Deconstruct (popular use of)
"Philip Dodd and guests deconstruct the philosophy, morality and practicality of altruism."
"Deconstruct" has a sales-pitch: it promises important breakthroughs. No, I'll go further: it promises comprehensible important breakthroughs of the "clean sweep" variety. As a result of witnessing this deconstruction the scales will fall from your eyes, you will be enlightened, but this enlargement of your understanding will not make your world more complicated and difficult to speak about accurately - what dry, dreary task-work that kind of knowledge is! - , on the contrary it will be thrillingly simplifying, like flushing the toilet or plastering over a mural.

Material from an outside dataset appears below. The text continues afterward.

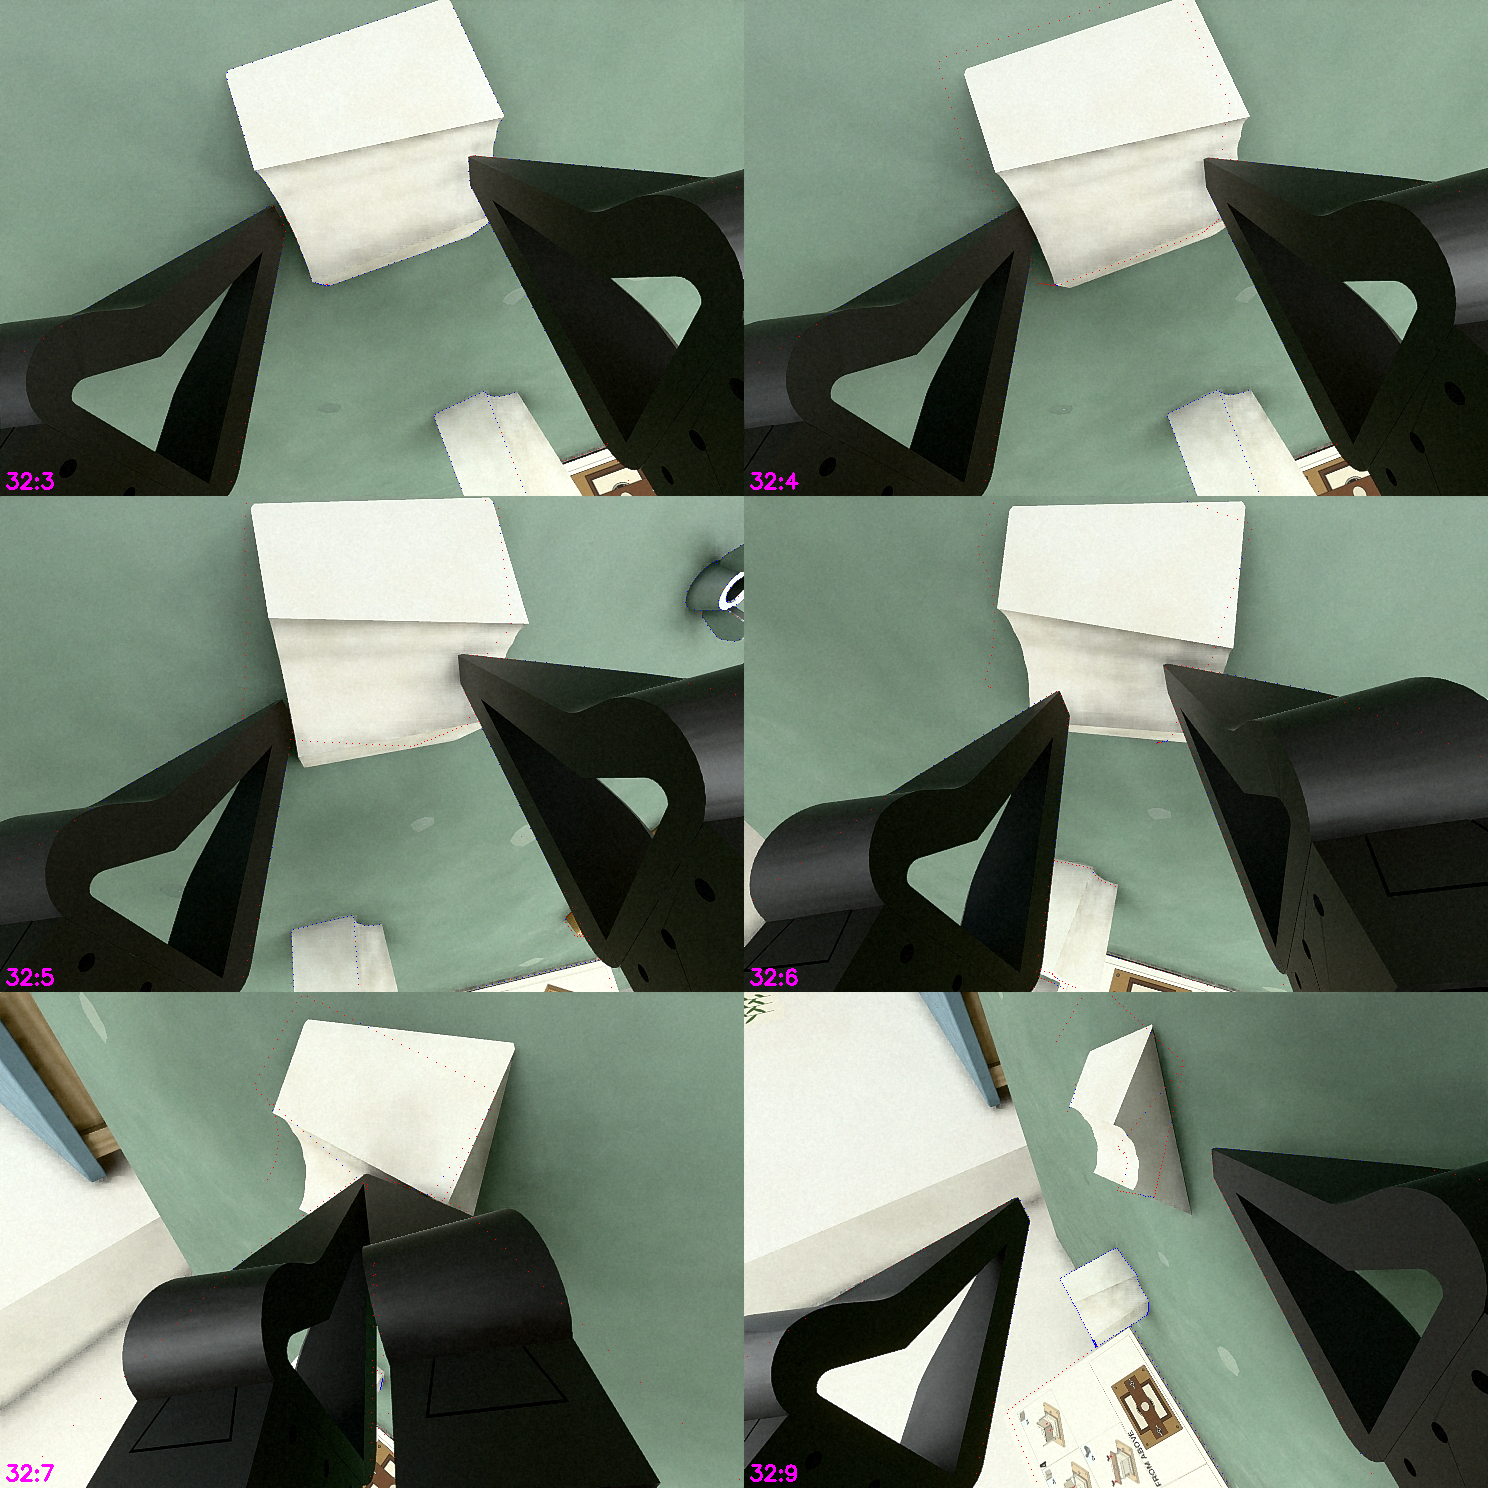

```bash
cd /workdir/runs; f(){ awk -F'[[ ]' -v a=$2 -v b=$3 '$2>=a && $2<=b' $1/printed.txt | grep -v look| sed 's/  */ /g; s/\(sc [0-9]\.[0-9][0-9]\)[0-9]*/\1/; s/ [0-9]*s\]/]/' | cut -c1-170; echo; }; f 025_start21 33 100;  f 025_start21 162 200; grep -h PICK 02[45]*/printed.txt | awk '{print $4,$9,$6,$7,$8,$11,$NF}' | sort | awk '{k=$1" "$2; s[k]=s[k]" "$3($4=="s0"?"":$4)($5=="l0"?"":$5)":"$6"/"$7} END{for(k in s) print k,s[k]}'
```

But the sales-pitch is in flat contradiction to what is actually delivered, the thing that in practice instantiates the term. It turns out to mean "chat about, uncommittedly". Nothing is actually pulled down - every topic has to be still intact by the end of the radio program otherwise you would soon run out of topics for radio programs. Deconstruction of whatever-it-is-this-week is only a ritual death, and back up the whatever-it-is bounces at the end, like a punchball, like St George in the mummer's play.
Simultaneously, it delivers another sales-pitch to the conservative, to those who worship traditional idols (like altruism), what you might call the "indignation" sales pitch - listen to the program to hear how they get it all wrong - to reassure yourself that they really have got it all wrong... That's another reason why St George is going to bounce back up; so indignation can be manipulated in the future.
Nearly everyone who responds at all responds in a certain degree to both sales-pitches at the same time, contradictory as that may sound. To fully enjoy the thrill, you must also fear. To truly appreciate the boldness of the deconstruction, you must also experience the hold that the cursed shibboleth still has over you.
We are talking about a self-sustaining field of discourse which is not capable of radical change from within because any dissenting motion immediately corrects itself by a counter-motion. The thrill that is offered is to enjoy as much motion as can be stirred up, but without consequences.